Same photo of comet 2P/Encke, but the stars were removed with MiPS to better show the extended coma. (MiPS is an acronym for Microcomputer Image Processing System - version 2.0, 1993, by Buil, Klotz, Prat, Szczepaniak, & Thouvenot; copyright 1993, Christian Buil, France). This software is supplied with the Hi-SIS 22 CCD camera; but I am the author of this star removal routine - written in MiPS "macro code".

Comet Linear C/2002 T7

Comet LINEAR C/2002 T7 on 2/15/2004. A composite of 7 1-minute exposures started at 1:46pm UT. Taken with Meade LXD-55 10-inch at F/4 using a Hi-SIS 22 CCD camera with a Kodak KAF-0400 chip. The field is normally 0.26 by 0.39 degrees, but is cropped slightly here. There is a 1/4 deg. tail extending beyond the fov. The magnitude was measured with the MiPS "Phot" function as 7.5.

Comet Linear intensity slice

Comet LINEAR C/2002 T7 on 12/18/2003 2:58-3:13 Universal Time (UT). MiPS can measure and graph pixel intensities along a line, and this shows their values along a line through the coma and nucleus at right angles to the solar radius vector. (Note that the length of the trace is the same as the length of the graphs' x-axis. No pixel values below 7800 are shown, because a high-value was chosen to best show the nearly point-like nuclear condensation.)

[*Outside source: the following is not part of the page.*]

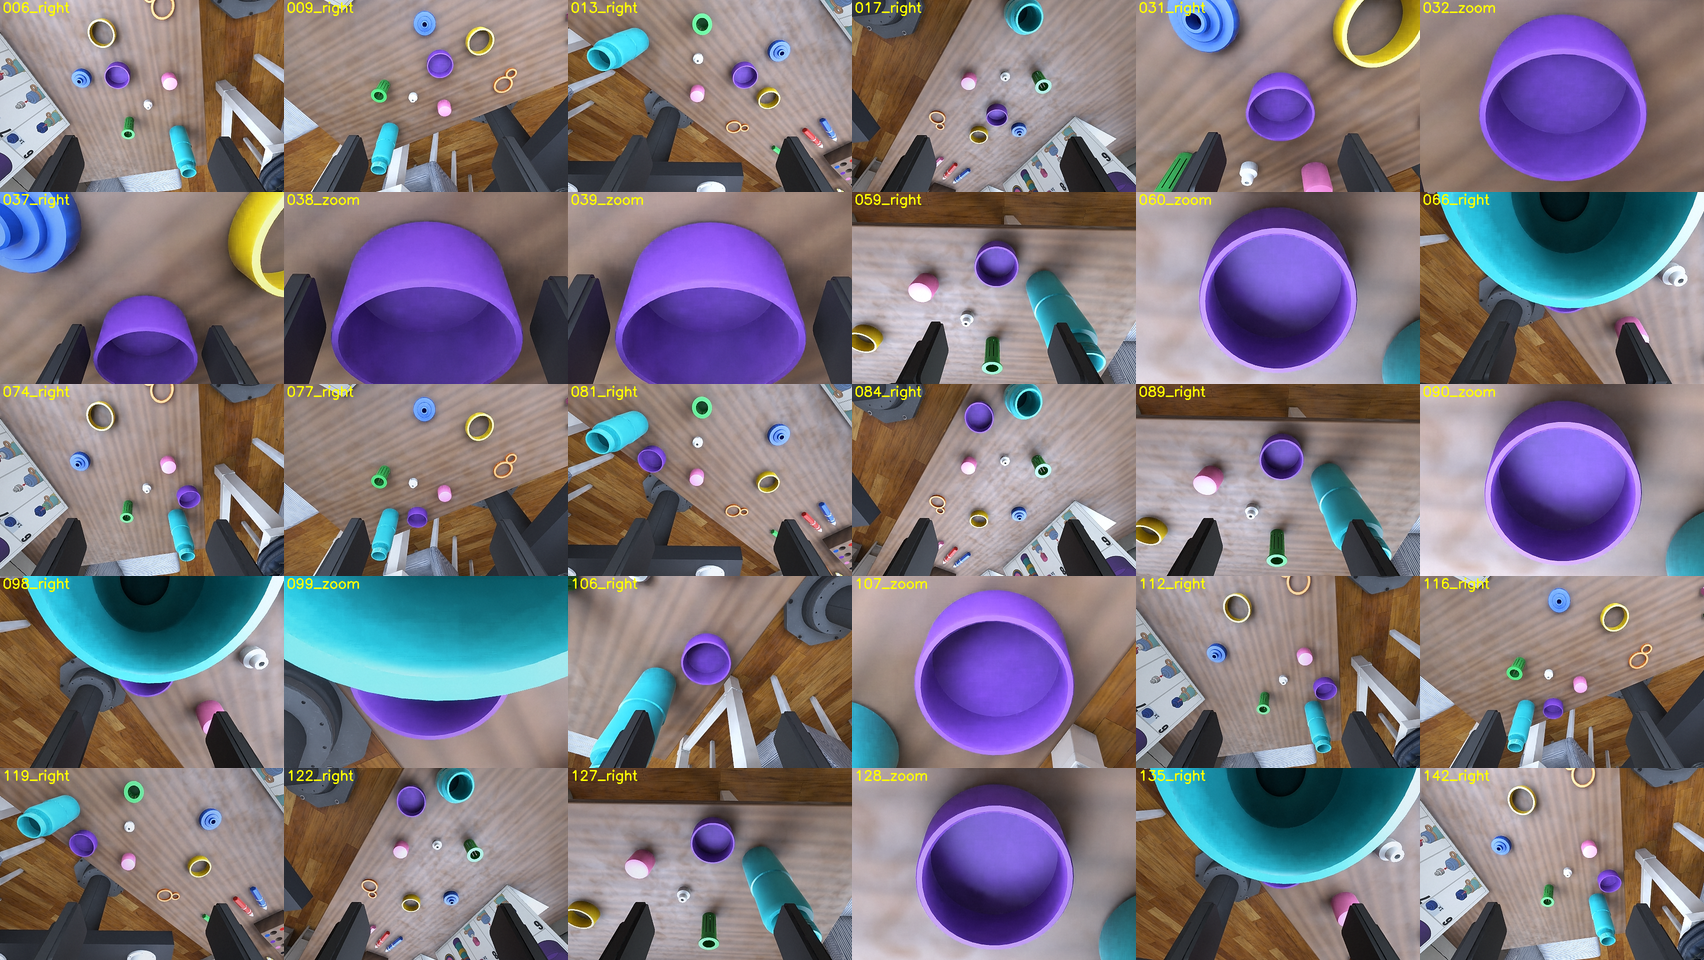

At right, comet Hale-Bopp from 2:27 to 2:29 UT on 4/01/1997. This is a 2 minute exposure on Fuji G 400 speed color print film. The lens is a 5-inch aperture f/2.0 opaque projector lens which I mounted to a Pentax camera body. The lens was found at an antique store near Mile-Hi stadium in Denver for a ridiculously low price of $10 - yet it forms nice pinpoint star images. The observing location was my residence - about 25 miles north of Denver, Colorado. Note the clumpiness of the blue ion tail streaming to the right, and the yellowish dust tail arching down to the right.